Monday, July 12, 2010

Grace's Mandarin

Today, I was a lady who lunches. This is a crowd I'm not sure I belong to. After a rather laboriously long flight from Oklahoma to Baltimore (via Houston, Texas and Jackson, Mississippi), I was hungry. I drove home in the rain and spent that time (and had spent the hours before that when I wasn't sleeping on the flights) deciding where to go for lunch. This is an important decision for an amateur food critic who is now obligated to expand her circle of dining beyond her neighborhood (I've "tapped out Alexandria," to quote myself).

Because I already missed Oklahoma, I went to the restaurant I asked my mom to find the name of with the google search terms "bull ride national harbor." She gave me all the relevant restaurant information for Cadillac Ranch, a cowboy/country/bull-riding joint. As suspected, while I surveyed the place waiting for the summer-hire hostess to seat another group and come back, I realized this is not the type of place you want to be when the sun's out and you're sober. Or not watching other people riding bulls. It's the type of place you go when you haven't been to Oklahoma in months and don't know the difference, not the type of place you go when you had a toothpick in your mouth leaving a restaurant the night before.

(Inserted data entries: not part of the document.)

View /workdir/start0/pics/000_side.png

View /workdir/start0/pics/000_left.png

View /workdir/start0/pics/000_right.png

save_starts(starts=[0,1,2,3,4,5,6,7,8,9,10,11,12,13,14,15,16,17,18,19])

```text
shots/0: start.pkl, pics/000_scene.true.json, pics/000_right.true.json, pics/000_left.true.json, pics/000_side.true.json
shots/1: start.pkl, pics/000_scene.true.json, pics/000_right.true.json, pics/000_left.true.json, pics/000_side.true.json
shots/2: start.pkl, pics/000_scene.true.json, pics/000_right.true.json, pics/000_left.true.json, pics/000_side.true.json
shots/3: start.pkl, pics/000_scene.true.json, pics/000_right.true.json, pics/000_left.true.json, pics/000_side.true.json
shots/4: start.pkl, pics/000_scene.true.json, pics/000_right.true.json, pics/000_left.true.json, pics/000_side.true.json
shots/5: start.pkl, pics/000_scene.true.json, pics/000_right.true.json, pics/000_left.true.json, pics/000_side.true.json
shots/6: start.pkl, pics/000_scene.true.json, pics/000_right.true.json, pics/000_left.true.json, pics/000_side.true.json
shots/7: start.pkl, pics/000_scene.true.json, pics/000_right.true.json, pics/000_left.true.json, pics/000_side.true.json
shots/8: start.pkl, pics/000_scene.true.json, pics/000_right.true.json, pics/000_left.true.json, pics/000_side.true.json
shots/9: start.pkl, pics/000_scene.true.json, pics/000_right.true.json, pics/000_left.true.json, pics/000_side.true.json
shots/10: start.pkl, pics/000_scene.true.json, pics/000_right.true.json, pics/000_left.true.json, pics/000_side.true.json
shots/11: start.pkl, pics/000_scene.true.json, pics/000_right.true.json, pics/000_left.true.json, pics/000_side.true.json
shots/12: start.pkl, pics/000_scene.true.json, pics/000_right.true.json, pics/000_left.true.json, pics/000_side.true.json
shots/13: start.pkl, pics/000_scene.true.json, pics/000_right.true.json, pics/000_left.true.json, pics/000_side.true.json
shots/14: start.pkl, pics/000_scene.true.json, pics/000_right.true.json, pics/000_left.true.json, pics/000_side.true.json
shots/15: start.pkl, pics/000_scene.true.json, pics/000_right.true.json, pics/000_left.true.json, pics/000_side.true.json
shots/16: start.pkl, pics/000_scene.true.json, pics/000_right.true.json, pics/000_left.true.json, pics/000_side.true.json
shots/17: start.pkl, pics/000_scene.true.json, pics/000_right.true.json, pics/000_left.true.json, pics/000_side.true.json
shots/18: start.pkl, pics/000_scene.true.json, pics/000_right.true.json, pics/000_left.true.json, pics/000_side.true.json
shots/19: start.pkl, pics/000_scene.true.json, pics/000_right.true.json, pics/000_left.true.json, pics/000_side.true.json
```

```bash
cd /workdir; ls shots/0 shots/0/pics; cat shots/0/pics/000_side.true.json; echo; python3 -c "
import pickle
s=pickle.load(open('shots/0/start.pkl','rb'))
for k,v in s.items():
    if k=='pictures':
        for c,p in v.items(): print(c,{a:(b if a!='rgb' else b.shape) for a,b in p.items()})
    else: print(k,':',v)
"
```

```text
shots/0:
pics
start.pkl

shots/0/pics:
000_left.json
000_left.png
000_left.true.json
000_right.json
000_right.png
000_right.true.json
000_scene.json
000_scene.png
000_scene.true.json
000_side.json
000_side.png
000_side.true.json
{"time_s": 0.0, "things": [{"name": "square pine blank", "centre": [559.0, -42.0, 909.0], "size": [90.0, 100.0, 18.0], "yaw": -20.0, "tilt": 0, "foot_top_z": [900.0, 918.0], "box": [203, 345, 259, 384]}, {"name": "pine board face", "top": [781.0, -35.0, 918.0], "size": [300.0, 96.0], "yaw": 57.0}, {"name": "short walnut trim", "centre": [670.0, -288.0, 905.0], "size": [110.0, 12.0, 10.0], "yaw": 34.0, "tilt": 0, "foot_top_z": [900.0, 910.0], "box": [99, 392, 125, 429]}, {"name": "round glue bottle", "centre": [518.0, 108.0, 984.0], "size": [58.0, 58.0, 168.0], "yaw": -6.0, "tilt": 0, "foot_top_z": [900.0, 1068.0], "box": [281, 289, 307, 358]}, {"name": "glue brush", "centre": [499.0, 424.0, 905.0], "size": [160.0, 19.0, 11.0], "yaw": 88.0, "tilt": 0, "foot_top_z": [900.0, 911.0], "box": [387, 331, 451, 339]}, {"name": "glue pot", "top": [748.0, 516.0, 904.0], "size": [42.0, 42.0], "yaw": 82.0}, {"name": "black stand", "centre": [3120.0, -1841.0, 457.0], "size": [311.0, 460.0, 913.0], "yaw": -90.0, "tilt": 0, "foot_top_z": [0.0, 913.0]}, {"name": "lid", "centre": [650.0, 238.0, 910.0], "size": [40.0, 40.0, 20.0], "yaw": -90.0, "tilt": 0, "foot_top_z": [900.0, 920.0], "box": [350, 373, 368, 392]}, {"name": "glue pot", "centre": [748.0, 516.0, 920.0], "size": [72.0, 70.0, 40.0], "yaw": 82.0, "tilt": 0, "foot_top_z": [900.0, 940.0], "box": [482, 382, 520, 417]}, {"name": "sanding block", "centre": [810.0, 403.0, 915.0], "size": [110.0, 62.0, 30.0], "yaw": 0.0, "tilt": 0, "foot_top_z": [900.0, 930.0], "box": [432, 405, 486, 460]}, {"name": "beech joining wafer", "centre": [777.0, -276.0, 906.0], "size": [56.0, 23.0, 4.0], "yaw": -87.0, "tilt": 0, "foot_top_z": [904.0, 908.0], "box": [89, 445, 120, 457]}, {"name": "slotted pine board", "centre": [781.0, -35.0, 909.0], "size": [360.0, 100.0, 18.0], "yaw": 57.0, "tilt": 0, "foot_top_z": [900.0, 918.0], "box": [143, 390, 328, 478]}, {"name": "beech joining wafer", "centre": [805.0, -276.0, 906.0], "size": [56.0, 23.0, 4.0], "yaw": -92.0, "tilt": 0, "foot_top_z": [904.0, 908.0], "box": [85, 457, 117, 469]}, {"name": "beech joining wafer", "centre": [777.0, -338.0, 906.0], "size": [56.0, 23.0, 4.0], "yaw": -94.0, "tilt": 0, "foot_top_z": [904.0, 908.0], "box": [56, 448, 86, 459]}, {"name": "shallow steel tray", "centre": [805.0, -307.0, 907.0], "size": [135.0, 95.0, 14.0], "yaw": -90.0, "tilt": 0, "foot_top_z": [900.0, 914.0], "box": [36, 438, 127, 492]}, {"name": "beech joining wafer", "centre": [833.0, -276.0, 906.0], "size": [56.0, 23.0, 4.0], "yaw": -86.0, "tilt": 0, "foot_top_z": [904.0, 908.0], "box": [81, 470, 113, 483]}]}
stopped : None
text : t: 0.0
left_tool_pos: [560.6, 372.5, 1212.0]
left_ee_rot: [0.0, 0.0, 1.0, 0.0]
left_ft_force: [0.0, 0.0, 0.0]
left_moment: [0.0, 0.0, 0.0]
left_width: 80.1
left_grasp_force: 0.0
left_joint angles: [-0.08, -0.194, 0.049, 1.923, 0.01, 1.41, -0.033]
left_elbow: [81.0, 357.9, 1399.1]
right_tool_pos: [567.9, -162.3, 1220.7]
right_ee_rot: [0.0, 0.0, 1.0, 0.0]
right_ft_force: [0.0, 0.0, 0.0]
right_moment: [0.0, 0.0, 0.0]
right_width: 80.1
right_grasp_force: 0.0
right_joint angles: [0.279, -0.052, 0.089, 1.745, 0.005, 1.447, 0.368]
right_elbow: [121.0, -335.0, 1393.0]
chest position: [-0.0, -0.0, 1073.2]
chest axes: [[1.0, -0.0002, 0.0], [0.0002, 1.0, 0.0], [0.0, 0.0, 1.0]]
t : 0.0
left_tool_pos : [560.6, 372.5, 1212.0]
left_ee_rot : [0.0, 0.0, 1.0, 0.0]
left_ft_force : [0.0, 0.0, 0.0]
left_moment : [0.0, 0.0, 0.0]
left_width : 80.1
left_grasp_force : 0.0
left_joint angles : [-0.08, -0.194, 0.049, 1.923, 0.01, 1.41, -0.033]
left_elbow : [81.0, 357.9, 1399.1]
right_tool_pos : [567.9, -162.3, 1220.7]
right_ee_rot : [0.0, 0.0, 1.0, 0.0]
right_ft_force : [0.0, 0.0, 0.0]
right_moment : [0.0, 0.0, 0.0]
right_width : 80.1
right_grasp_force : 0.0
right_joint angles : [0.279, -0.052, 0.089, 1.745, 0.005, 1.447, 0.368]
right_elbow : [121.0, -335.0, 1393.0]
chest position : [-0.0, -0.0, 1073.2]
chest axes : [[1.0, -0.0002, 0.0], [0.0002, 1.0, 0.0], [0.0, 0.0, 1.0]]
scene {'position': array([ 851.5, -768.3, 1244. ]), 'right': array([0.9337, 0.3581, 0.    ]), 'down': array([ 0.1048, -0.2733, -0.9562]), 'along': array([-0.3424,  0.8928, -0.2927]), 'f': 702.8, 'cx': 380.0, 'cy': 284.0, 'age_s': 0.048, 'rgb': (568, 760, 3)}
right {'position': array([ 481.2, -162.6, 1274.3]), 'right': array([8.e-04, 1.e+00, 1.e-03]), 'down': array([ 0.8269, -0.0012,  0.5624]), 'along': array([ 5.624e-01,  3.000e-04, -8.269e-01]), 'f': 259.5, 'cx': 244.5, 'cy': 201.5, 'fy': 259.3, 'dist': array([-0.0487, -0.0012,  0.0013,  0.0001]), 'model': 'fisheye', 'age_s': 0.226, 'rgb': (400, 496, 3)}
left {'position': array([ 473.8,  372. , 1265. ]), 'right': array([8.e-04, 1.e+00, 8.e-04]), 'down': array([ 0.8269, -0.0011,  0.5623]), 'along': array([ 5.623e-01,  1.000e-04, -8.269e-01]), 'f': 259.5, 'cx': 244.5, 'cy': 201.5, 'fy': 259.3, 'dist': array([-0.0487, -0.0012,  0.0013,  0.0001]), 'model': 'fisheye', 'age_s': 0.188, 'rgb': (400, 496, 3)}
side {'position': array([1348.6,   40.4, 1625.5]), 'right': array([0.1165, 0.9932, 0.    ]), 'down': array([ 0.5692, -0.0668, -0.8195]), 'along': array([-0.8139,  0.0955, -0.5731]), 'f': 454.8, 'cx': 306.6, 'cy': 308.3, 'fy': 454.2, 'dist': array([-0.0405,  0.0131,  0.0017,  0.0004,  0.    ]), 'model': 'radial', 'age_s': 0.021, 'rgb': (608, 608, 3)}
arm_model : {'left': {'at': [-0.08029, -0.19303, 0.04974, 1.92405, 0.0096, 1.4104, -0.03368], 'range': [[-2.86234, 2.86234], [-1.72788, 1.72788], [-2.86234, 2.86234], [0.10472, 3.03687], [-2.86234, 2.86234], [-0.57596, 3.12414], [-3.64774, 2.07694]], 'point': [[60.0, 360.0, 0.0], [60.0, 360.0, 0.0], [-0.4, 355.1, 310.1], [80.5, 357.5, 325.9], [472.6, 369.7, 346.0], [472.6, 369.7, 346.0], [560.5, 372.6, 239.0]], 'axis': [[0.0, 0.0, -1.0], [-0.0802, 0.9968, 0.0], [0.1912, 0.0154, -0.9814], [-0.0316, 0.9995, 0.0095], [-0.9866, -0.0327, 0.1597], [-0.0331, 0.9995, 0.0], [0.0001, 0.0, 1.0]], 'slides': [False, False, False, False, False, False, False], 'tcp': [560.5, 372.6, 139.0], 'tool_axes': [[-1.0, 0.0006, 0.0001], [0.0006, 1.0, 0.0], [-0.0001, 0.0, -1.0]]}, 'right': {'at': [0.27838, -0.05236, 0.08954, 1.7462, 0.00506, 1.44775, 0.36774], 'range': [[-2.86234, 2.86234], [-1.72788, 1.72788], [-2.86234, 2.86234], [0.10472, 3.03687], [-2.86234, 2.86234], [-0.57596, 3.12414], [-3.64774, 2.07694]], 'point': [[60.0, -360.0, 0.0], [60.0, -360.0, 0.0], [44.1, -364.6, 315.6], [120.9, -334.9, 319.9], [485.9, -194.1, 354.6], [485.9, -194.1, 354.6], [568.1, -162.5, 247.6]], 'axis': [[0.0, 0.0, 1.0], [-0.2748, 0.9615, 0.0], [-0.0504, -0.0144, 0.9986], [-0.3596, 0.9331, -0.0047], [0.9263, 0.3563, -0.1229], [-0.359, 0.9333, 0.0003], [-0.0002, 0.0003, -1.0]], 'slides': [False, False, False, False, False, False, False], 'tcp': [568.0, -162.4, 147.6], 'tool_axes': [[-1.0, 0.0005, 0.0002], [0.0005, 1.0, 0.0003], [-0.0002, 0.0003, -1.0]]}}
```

So, I went to Grace's Mandarin, a place I'd scoped out before at the National Harbor, the brainchild of the least competent newspaper family in the country (The Gaylords, who produce The Oklahoman, hardly fit to line the interior of an incontinent bird's cage...so a begrudged Oklahoma link). So, anyway, it's a fascinating place, but has a menu with about 60% of the items over $25. Even coming back from a family vacation, that's exorbitant.

Really imposing soldier statue outside, with really imposing Gaylord hotel beyond.

The interior of this place was remarkably beautiful. Except for the two pairs of lovers eating fried food, glugging wine, and conversing about inanities at the two booths nearby, it was a very sophisticated atmosphere.

And then the bar...

And then the really impressive family-style table at the front of the restaurant:

And in case there was any doubt who took the three photos above, this is the first one I snapped:

Well, second. This was the first. Same room.


Since my brother doesn't read this, I can make fun of him a little. He used to be intrigued by bathroom restaurants. A lot of detail goes into them: sinks, sink handles, towels, lighting, flush power, etc. I thought it was charming there were both porcelain dolls and a bamboo-themed spout. Oh yeah, and dance music. Playing rather loudly in the bathroom.

There was food, too, of course. I ordered the chilled rice paper summer rolls (a little too innovative for my tastes): avocado, smelt roe, crabmeat, kani, shrimp, cumin dressing (seemed like red mayonnaise). The presentation was charming and I could taste little bits of mint, which was refreshing, but summer rolls with vermicelli, mint, a bit of chicken, shrimp, and lettuce, accompanied with peanut sauce is kind of a classic.

Then I had a spicy scallop roll; nothing too incredibly innovative there, with raw scallops, Sriracha (for spice), crushed tempura flakes, all wrapped in rice with tan and black sesame seeds. It was really very good.

It was fun. I got my bill, which was half of what I expected as I got happy hour prices. The interior was sumptuous (granted, overused interior word) and I was neither breathlessly enraptured nor insensibly outraged at my experience. Then I thought I'd pop into the wash room for one last visit. And I saw this, which hadn't been on for my first trip.

Yep, that's a runway fashion show. I got the hell out, and fast.